BioLargo, Inc. (BLGO) reported an insider stock acquisition by a director and Chief Science Officer on a Form 4. On 11/14/2025, the reporting person acquired 313,754 shares of common stock at $0.16 per share through an exchange for accrued salary and unreimbursed business expenses. After this transaction, the insider beneficially owns 25,751,505 common shares, including 22,139,012 shares held indirectly through a wholly owned corporation.
The newly issued shares are subject to a lock-up agreement. They cannot be sold until BioLargo reports at least $40 million in gross revenue for any consolidated reporting period, or its market capitalization exceeds $300 million, or there is a change in control of the company.
BioLargo, Inc. (BLGO) reported that a director and officer who is also its President acquired 310,269 shares of common stock on 11/14/2025 at $0.16 per share. The shares were issued by the company in exchange for a reduction of amounts owed to the insider for salary and unreimbursed business expenses.
The newly issued shares are subject to a lock-up agreement and cannot be sold until BioLargo reports at least $40 million in consolidated gross revenue for any period, or its market capitalization exceeds $300 million, or there is a change in control. Following this transaction, the reporting person beneficially owns 10,393,403 shares in total, including 1,528,695 shares held indirectly through a limited liability company.

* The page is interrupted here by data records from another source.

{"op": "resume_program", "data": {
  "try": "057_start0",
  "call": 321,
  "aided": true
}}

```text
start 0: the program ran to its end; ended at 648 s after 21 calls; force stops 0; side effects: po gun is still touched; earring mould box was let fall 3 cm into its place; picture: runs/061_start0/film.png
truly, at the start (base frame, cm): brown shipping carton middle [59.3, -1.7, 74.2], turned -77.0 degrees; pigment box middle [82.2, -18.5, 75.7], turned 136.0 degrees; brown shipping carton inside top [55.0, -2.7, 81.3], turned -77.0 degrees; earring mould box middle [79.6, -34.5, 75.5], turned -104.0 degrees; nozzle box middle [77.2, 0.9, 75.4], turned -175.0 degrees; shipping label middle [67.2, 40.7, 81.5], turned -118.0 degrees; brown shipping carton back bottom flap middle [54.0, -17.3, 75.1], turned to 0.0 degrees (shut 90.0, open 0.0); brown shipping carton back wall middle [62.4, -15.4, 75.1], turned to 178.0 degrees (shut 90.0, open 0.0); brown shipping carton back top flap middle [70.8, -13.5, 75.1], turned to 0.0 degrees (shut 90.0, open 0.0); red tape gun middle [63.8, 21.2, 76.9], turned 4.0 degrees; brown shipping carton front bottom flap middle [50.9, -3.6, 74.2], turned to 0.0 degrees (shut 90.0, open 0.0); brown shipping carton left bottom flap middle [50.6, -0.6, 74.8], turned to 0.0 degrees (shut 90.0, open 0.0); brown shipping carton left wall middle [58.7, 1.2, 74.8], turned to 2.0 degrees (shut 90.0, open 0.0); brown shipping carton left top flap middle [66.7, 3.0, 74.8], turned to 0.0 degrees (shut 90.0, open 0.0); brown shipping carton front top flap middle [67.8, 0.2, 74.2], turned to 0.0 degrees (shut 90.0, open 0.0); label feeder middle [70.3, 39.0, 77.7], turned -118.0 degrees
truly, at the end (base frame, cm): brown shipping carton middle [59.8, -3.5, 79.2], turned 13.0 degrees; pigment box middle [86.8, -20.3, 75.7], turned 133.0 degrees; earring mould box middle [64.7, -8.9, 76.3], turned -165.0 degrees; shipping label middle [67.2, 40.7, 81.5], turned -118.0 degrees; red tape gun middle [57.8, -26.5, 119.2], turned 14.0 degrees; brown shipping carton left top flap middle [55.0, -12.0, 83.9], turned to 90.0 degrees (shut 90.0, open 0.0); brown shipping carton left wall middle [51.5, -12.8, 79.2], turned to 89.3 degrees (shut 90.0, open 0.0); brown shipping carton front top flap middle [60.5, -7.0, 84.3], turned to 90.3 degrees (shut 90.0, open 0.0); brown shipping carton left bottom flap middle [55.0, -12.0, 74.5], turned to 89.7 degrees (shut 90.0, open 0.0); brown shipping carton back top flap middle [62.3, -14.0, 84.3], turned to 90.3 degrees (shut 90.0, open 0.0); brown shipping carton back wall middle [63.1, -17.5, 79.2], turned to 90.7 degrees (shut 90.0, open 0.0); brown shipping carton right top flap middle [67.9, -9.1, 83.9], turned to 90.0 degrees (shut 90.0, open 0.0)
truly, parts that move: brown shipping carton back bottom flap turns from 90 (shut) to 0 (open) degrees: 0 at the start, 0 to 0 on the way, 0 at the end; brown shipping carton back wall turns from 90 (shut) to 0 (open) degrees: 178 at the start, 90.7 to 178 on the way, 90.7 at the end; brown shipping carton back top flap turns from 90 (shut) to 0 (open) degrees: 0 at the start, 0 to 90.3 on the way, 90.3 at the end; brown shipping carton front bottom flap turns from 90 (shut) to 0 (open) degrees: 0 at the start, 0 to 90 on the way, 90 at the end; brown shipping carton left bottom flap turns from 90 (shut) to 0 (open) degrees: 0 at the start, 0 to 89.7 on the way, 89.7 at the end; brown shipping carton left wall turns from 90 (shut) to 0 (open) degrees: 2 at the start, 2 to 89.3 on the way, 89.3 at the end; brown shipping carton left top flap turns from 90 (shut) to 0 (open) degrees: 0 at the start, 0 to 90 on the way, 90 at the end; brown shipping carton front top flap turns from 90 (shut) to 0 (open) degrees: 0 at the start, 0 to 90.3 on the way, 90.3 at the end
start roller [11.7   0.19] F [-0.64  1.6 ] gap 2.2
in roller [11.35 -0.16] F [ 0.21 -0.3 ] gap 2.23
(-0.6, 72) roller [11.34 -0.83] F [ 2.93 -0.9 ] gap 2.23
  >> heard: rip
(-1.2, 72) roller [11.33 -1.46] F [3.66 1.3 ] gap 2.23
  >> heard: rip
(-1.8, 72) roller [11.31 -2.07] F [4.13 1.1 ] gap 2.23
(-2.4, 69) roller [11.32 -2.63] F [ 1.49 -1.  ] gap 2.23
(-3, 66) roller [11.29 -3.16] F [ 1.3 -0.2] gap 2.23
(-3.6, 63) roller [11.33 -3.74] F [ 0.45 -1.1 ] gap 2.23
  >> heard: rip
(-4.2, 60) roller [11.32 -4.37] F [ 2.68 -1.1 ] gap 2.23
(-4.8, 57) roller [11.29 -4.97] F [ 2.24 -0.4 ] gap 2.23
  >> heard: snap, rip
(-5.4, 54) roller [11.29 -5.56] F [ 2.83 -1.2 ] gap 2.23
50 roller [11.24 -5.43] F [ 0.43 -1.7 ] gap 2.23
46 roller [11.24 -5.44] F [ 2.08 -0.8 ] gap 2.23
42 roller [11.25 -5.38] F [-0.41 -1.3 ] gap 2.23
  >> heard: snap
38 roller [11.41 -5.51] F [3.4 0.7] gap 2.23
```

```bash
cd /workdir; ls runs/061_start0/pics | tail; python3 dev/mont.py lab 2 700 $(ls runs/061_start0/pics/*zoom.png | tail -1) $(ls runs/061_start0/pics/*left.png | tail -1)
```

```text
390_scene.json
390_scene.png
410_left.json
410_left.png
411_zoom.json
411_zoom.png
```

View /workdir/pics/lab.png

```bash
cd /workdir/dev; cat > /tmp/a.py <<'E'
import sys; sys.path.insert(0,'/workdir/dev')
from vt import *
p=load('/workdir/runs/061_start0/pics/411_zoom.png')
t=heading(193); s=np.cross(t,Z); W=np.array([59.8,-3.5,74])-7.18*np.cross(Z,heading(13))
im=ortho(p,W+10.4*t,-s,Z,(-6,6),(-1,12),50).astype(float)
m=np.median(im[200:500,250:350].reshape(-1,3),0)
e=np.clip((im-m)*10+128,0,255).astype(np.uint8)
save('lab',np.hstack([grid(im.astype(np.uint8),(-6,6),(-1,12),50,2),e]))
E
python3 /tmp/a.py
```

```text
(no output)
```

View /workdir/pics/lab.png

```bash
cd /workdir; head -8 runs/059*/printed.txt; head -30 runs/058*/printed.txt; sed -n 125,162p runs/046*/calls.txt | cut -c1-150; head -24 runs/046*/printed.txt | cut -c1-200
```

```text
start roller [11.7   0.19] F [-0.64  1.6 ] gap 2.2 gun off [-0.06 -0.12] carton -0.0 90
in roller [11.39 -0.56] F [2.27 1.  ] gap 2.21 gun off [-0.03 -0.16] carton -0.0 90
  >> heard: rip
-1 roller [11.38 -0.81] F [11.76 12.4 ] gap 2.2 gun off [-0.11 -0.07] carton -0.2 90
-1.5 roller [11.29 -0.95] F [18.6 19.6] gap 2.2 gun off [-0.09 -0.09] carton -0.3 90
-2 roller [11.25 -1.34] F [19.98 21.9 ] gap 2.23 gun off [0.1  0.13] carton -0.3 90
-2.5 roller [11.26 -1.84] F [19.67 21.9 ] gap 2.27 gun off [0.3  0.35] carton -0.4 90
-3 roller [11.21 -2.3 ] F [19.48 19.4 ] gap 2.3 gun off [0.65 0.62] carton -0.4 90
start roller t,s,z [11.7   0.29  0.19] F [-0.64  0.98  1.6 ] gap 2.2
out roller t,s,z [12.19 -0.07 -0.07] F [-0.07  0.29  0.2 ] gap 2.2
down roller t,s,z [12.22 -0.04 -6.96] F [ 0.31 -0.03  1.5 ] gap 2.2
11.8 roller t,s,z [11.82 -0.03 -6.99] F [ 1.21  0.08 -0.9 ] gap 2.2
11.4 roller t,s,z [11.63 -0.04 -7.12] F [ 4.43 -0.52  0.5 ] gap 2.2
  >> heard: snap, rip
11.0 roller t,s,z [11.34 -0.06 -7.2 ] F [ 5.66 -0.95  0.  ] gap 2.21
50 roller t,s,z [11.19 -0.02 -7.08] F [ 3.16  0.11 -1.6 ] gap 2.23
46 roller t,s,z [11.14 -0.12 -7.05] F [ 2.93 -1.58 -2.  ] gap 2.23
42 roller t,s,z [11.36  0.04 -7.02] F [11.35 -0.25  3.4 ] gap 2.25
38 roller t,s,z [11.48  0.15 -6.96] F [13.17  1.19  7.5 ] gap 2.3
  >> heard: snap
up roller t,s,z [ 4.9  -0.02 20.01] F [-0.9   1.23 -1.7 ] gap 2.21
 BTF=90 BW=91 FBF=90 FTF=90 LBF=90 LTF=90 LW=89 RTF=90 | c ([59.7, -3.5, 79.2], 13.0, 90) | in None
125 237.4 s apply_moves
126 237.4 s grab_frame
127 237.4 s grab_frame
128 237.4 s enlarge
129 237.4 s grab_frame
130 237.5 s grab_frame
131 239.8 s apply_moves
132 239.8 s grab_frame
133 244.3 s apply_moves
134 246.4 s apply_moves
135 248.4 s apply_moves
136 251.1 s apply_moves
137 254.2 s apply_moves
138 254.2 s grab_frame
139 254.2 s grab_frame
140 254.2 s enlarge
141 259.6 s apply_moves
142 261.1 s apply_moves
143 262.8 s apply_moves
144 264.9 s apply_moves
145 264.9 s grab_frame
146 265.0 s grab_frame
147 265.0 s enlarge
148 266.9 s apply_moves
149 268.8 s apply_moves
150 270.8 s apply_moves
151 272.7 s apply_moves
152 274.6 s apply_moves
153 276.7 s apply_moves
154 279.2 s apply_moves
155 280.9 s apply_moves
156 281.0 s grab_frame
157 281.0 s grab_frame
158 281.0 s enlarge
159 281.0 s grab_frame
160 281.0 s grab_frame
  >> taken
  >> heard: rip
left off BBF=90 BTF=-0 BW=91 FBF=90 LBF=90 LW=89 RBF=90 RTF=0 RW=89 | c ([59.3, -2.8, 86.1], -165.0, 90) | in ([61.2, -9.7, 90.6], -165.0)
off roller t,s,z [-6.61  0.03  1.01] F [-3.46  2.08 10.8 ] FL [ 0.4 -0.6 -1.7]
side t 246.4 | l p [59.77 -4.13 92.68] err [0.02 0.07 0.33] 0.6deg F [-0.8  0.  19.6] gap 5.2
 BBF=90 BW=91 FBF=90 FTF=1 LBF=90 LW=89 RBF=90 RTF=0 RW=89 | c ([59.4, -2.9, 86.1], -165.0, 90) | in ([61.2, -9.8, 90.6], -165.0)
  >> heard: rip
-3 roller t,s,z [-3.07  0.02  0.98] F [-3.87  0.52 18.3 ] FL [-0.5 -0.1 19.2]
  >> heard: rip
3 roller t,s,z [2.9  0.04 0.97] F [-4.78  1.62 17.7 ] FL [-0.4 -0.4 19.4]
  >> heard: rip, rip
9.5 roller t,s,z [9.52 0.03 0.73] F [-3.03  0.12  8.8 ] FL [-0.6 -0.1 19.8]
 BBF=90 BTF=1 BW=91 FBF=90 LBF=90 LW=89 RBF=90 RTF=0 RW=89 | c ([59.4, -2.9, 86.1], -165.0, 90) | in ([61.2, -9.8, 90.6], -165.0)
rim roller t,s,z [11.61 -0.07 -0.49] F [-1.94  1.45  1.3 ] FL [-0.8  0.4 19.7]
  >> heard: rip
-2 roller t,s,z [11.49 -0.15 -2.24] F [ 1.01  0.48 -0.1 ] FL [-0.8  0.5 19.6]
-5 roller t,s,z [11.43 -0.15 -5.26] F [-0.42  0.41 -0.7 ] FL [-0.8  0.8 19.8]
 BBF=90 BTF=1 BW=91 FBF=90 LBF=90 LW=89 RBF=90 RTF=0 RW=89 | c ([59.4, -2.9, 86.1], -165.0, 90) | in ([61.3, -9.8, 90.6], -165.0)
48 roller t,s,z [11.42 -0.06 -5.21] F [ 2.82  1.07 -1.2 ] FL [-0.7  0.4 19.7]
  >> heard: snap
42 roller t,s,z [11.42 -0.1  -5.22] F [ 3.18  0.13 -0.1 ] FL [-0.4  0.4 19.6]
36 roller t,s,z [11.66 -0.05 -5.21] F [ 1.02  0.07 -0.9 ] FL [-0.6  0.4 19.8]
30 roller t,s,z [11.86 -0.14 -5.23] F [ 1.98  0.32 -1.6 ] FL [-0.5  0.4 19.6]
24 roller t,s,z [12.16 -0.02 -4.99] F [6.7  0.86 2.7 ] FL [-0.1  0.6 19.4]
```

BioLargo (BLGO) reported a sharply weaker Q3 2025 as a major customer default triggered a large credit loss. Revenue was $1.103 million versus $4.351 million a year ago, with gross profit of $372,000. Operating expenses rose to $7.552 million, including a $3.849 million credit loss expense tied to impaired receivables and a note from a customer following contract and payment disputes now in litigation.
The quarter’s net loss was $7.244 million (vs. $1.060 million). Year to date, revenue was $7.148 million and net loss $11.047 million. Cash and equivalents were $4.546 million with current assets of $5.775 million and current liabilities of $3.451 million, yielding working capital of $2.324 million. The company stated that gross profits for 2025 will not fund operations and raised “substantial doubt” about its ability to continue as a going concern without additional revenue or financing.
Customer concentration remained high, with one customer representing 35% of Q3 revenue and 64% year to date. Cash from financing activities totaled $7.269 million for the first nine months, while operating cash used was $6.707 million. Shares outstanding were 313,762,657 as of November 12, 2025.